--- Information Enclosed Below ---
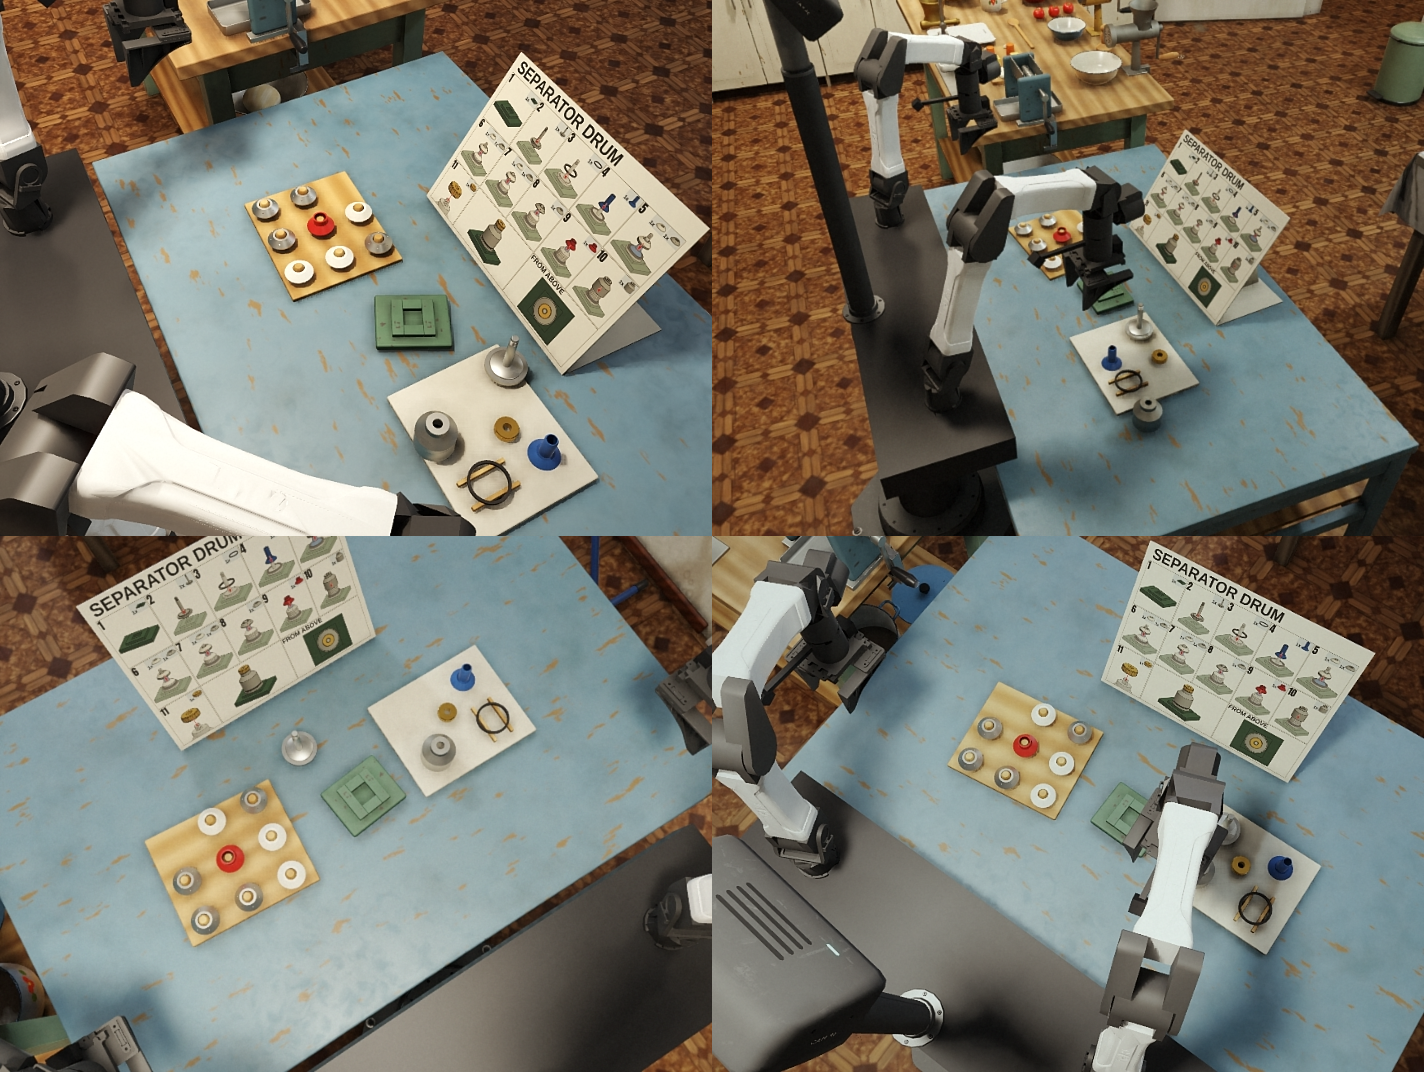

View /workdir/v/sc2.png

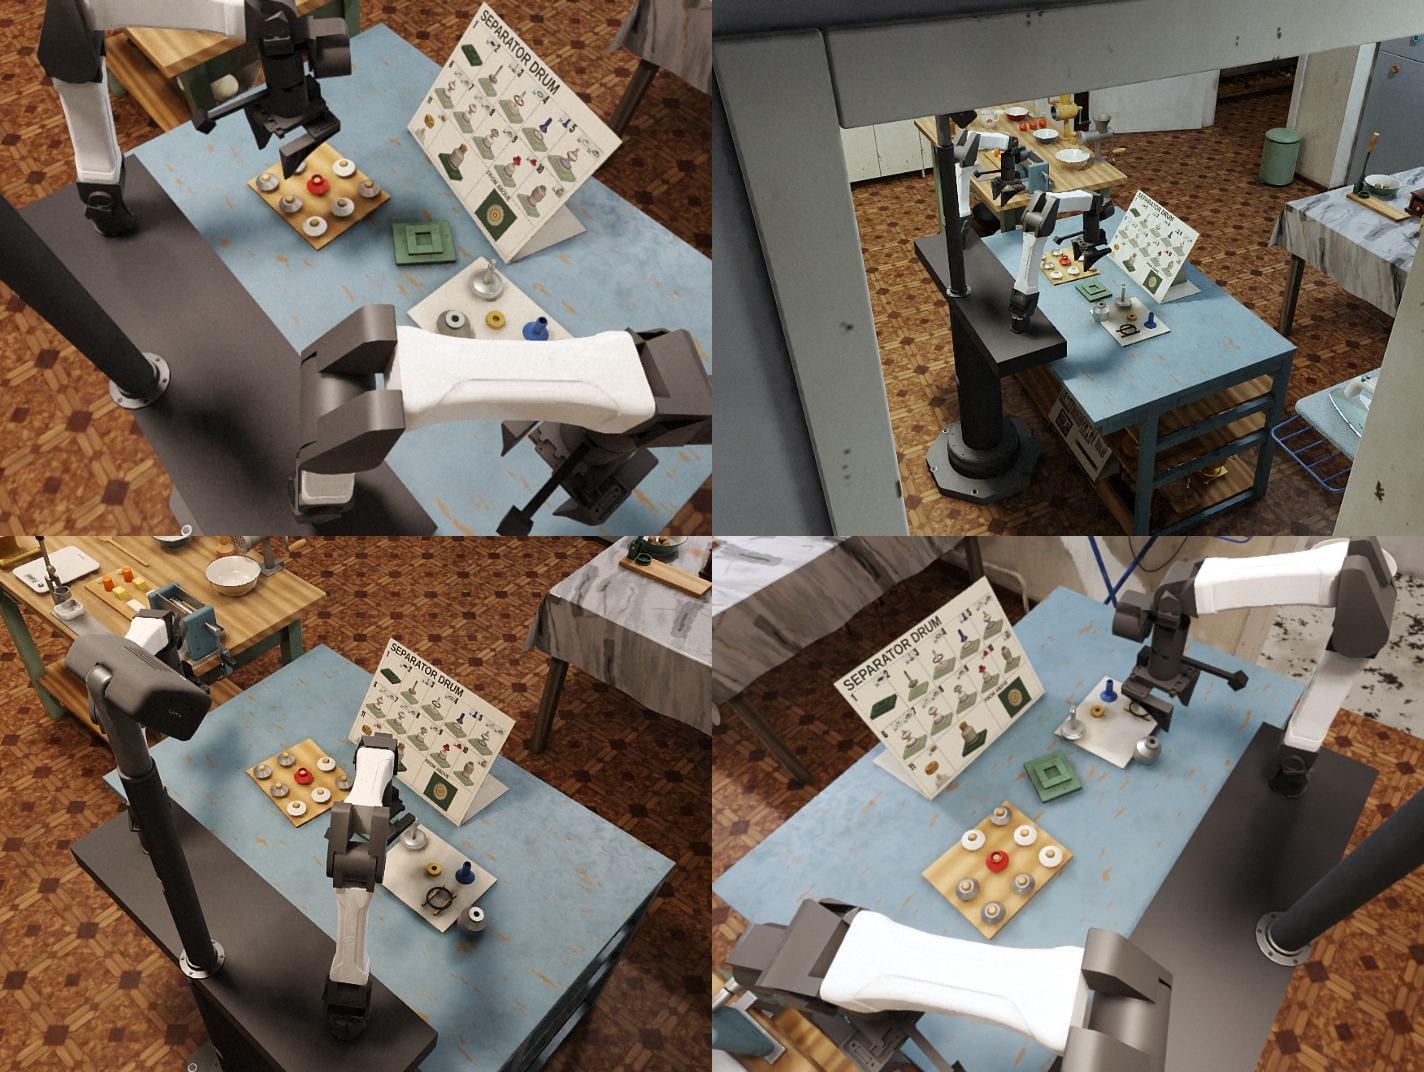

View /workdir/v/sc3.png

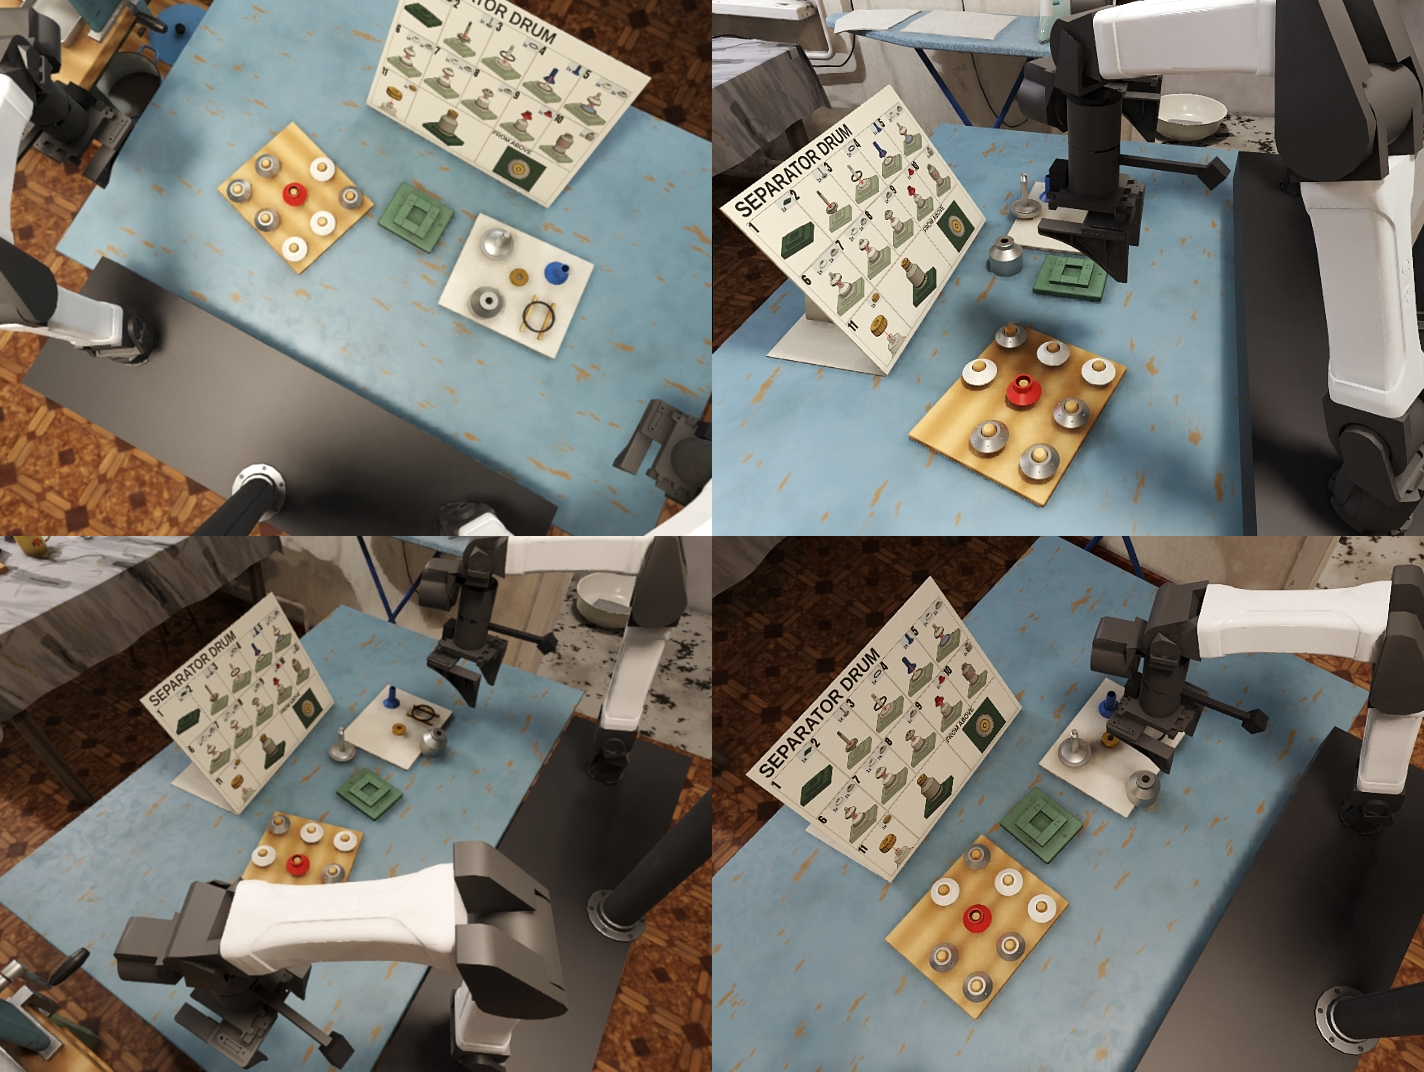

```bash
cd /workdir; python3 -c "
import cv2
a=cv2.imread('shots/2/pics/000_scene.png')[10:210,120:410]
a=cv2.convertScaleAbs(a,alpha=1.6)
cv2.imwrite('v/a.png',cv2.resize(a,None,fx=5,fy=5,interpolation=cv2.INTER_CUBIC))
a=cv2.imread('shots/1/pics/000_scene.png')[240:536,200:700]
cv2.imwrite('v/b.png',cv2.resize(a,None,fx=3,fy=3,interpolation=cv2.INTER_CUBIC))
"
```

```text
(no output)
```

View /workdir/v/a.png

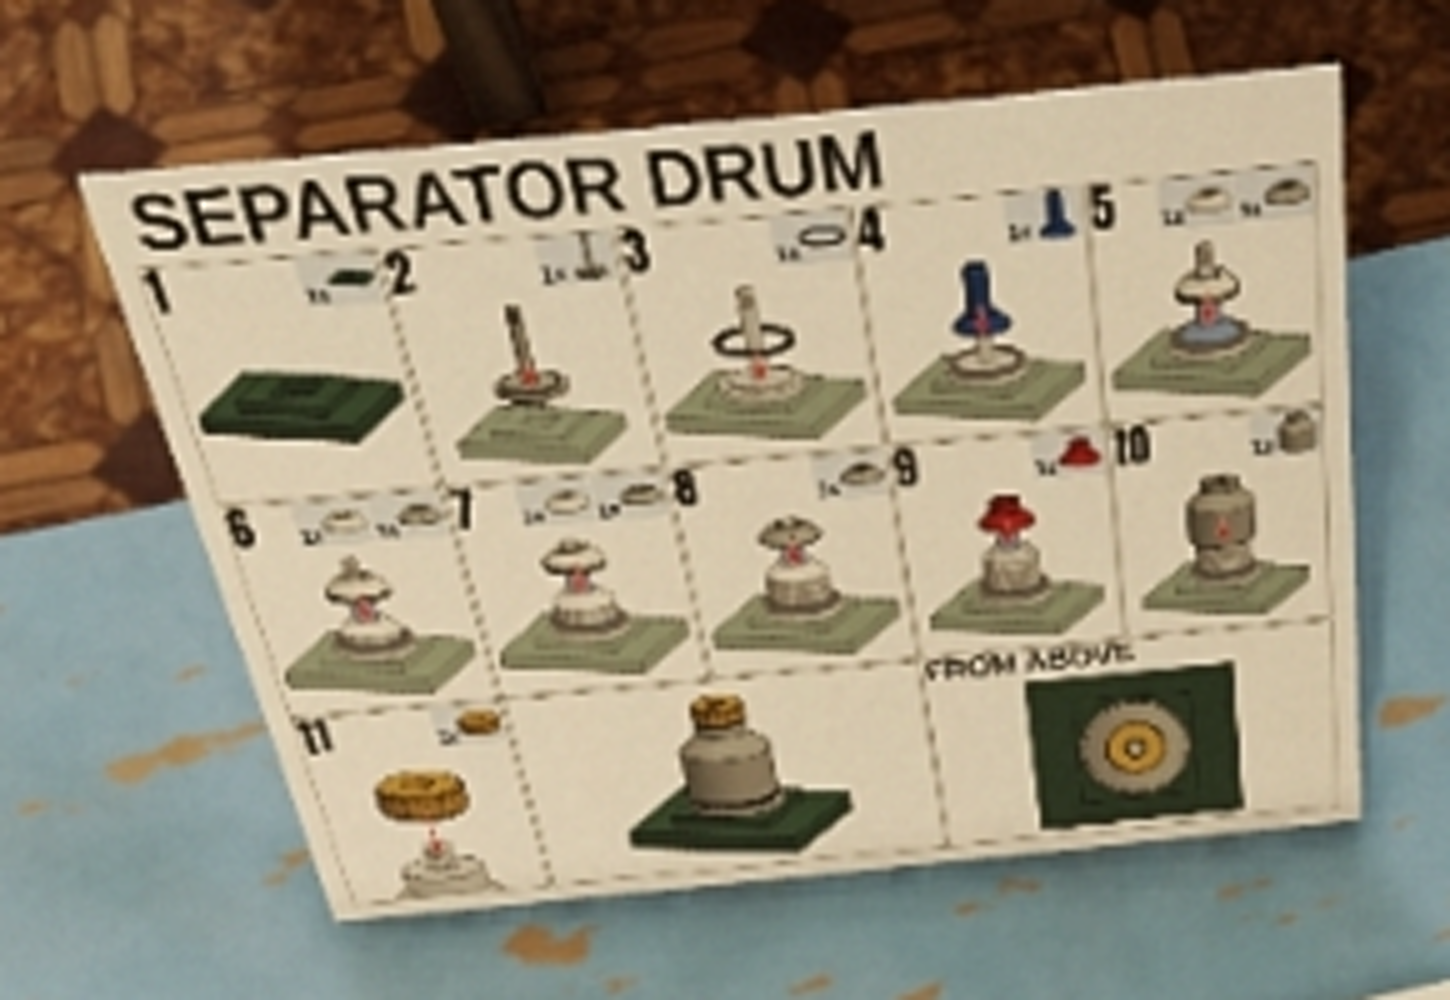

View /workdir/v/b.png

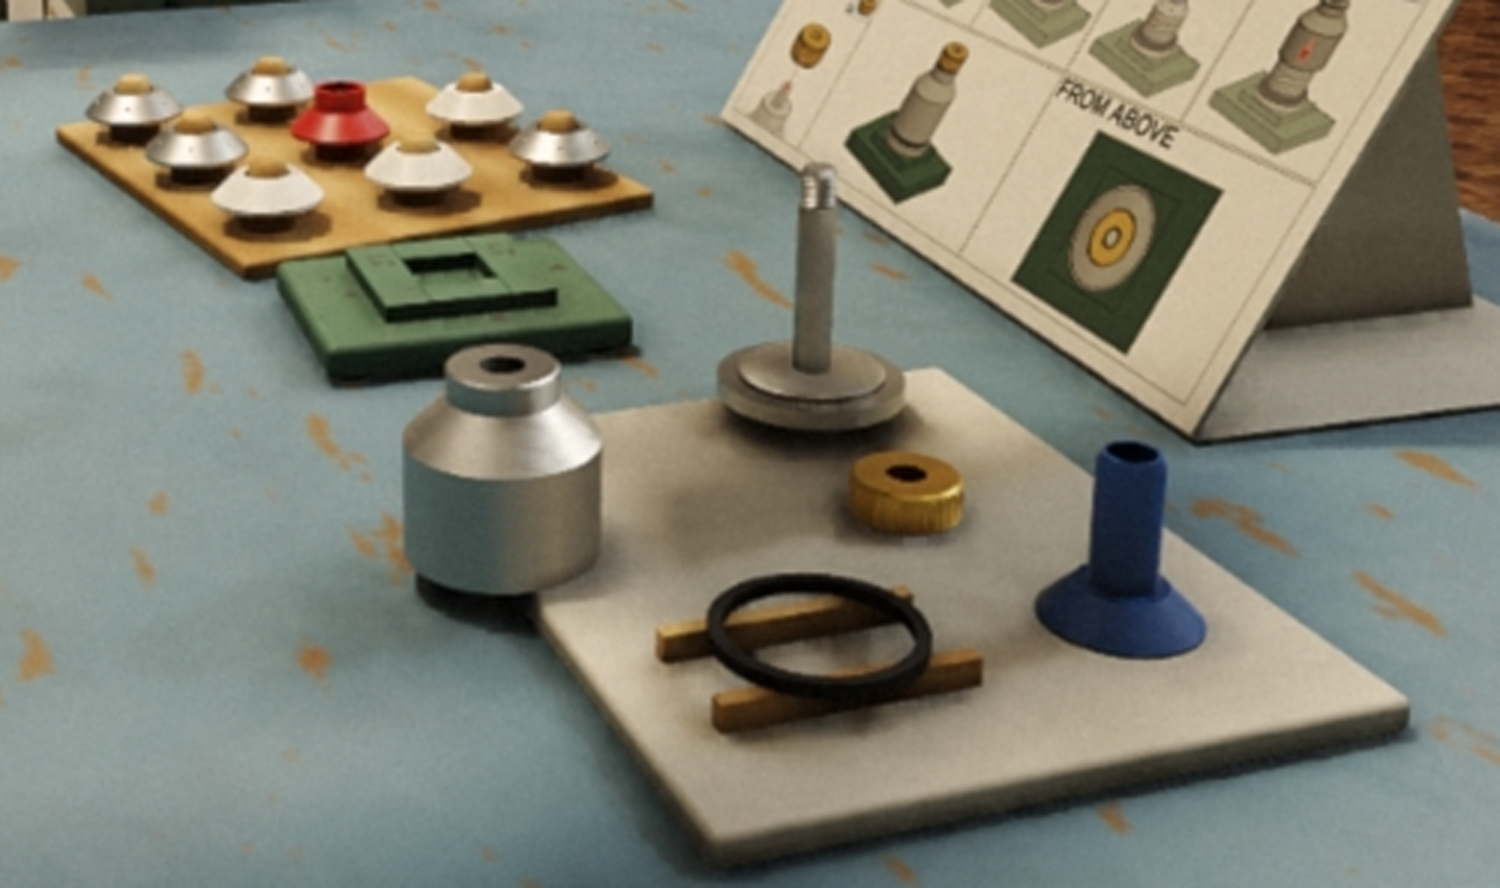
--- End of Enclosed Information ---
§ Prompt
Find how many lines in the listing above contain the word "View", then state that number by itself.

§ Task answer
4